Por Robério Santos
Quando a
palavra “cangaço” aparece em algum estudo, artigo ou debate oral a primeira
visão que a maioria dos pesquisadores e curiosos tem é o nordeste. Também se
associam a homens adornados em couro e muito sangue nas mãos. Não vou me
prender à história do cangaceirismo, aquela coisa demorada que vem desde quando
os diversos povos, principalmente os europeus, chegaram no Brasil. O cangaço
“rotulado e carimbado” se desenvolveu com mais força no Nordeste, região do
país já povoada e pobre, pois a região norte o que ganhava em pobreza perdia em
moradores, na sua maioria, índios e imigrantes de outros estados da nação. O
centro-oeste era um grande vazio, o sudeste desenvolvido e fértil e a região
sul com sua mania de querer ser uma verdadeira “cidade-estado” e conseguir sua
independência. Sobrava então a luta de classe para o nordeste, terra fértil
para o messianismo, latifundiários, pouca escolaridade, politicalha,
escravidão, supremacia dos ricos e a cultura da violência.
Quando Lampião no final da década de 10 começou a apontar como cangaceiro, o
banditismo já era notícia antiga e ele entra como um grande administrador do
movimento. Virgulino funcionou como um eficaz Katamari que ia agregando
dinheiro, homens, mulheres, histórias e fotografias por onde passava. Mas, de
onde vinham estes cangaceiros que passaram pouco ou muito tempo no bando mais
afamado dos sertões?
Tomemos como base Volta Seca.
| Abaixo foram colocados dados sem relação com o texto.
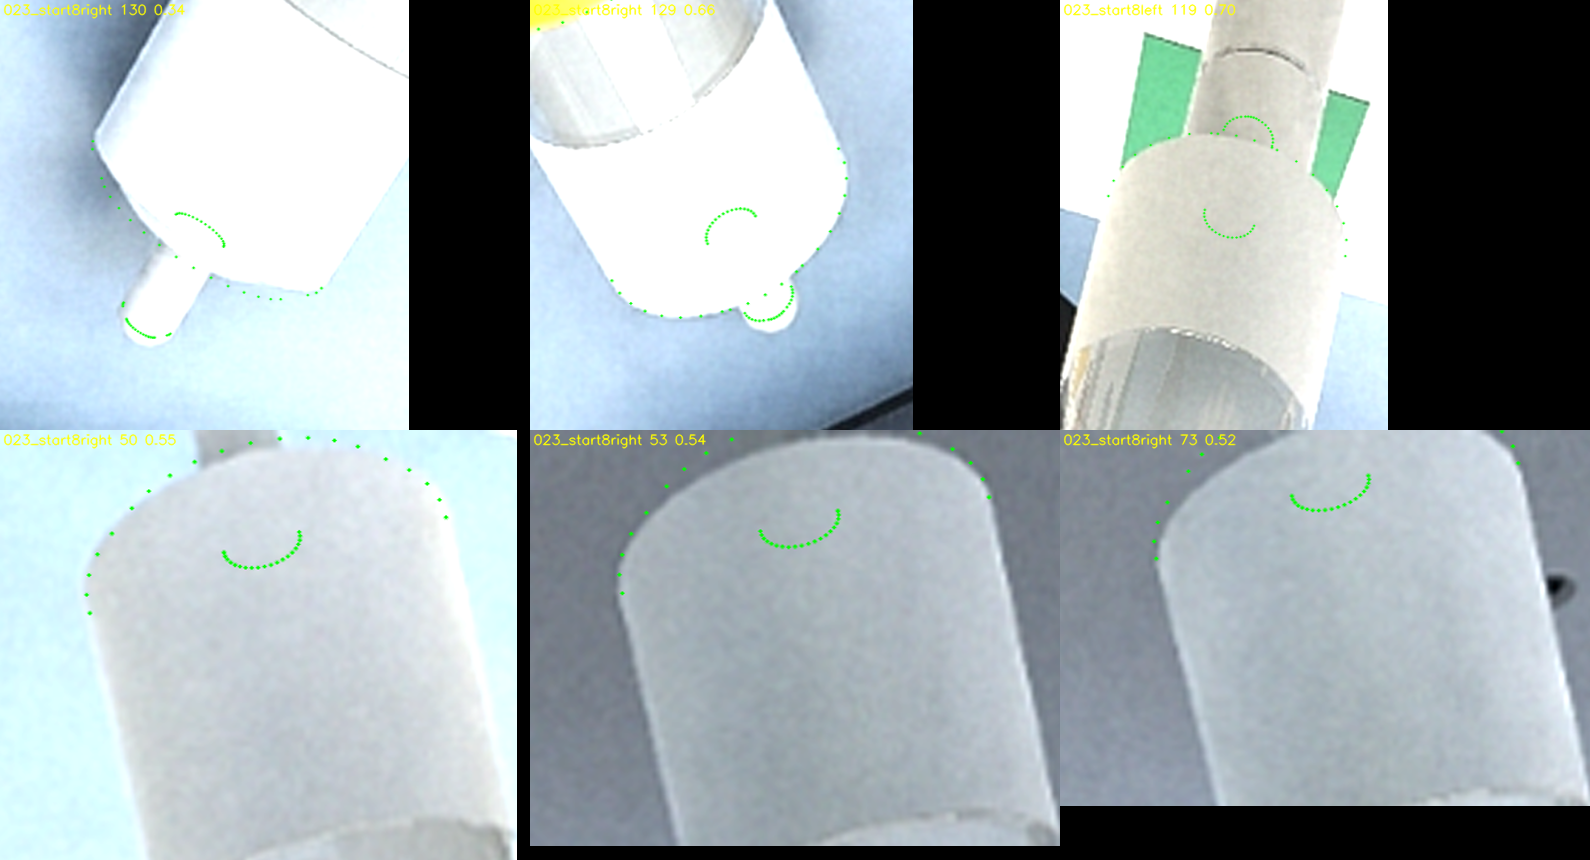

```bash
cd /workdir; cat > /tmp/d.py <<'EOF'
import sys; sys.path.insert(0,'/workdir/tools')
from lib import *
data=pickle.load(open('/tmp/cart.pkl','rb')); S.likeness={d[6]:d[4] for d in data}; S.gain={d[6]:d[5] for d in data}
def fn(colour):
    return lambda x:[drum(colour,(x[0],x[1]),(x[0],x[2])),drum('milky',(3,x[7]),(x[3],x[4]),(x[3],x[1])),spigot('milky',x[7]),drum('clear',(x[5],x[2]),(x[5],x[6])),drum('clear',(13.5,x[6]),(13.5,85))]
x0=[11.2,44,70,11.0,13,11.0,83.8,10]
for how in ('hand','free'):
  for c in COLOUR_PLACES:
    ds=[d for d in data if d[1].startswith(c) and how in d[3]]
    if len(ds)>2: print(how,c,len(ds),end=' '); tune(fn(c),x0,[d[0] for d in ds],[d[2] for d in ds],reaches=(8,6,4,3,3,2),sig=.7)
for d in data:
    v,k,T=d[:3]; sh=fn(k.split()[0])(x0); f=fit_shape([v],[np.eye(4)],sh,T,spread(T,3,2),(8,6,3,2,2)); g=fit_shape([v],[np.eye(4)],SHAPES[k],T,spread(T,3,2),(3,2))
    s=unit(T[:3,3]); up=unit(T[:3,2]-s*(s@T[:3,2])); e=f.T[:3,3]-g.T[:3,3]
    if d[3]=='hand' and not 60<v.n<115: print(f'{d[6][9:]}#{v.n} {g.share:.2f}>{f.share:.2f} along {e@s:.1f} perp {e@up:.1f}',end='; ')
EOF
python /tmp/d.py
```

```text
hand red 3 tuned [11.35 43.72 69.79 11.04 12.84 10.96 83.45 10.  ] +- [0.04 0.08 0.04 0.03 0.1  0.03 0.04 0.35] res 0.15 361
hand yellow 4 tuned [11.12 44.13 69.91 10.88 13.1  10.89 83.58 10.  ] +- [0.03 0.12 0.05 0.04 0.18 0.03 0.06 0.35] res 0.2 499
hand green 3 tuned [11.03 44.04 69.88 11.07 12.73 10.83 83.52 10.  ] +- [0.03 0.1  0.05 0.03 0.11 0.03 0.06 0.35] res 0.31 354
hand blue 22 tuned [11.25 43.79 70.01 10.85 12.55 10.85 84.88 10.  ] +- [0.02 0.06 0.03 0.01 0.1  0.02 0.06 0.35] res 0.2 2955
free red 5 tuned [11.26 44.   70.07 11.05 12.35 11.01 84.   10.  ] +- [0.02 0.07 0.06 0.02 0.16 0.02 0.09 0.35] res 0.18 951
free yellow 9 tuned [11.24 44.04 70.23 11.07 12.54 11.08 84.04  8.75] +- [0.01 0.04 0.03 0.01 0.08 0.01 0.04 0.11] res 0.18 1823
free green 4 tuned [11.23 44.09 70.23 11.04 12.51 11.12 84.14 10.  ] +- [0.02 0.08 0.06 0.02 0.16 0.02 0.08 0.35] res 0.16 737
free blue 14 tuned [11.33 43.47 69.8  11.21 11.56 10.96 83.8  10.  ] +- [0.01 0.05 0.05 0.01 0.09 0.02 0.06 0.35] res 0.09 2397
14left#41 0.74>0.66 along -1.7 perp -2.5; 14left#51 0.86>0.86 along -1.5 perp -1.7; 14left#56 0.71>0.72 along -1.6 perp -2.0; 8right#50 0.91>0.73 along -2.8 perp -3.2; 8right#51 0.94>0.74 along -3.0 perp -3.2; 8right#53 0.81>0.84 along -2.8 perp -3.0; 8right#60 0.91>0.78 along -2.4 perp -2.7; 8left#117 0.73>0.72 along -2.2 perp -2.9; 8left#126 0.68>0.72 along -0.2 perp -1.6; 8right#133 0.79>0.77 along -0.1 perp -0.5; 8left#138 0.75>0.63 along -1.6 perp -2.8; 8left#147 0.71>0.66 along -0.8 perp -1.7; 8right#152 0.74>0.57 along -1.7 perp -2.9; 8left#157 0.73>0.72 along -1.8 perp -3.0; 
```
Menino do Saco Torto em Riachuelo-SE, se
desentende com a madrasta, foge de casa e acompanha de forma sutil o bando no
início de 1929. Crime algum havia cometido. A curiosidade foi maior que a
necessidade naquele instante, ao contrário de Zé Sereno, que corrido de uma
briga na região de Chorrochó, entra para o bando em 1930 com a benção de seu
primo Zé Baiano. Vários motivos levaram homens simples a ingressar no cangaço,
o mais comum deles era a “salvaguardo” e proteção que o bando proporcionava perante
a sociedade, que, esta pensava duas vezes antes de atacar um cangaceiro. Eles
se sentiam muitas vezes deuses e impunes. O medo se instalava também dentro do
bando, a exemplo de cangaceiros que fugiram para não serem mortos, aqueles que
foram baleados e sobreviveram, como também os que foram presos. Claro, falo dos
que ficaram vivos, sem focar nos que além de receberem tiros, também tiveram
suas cabeças decepadas e seus pertences roubados.
O cangaço virou instituição, só faltava CNPJ para ser uma empresa legalizada.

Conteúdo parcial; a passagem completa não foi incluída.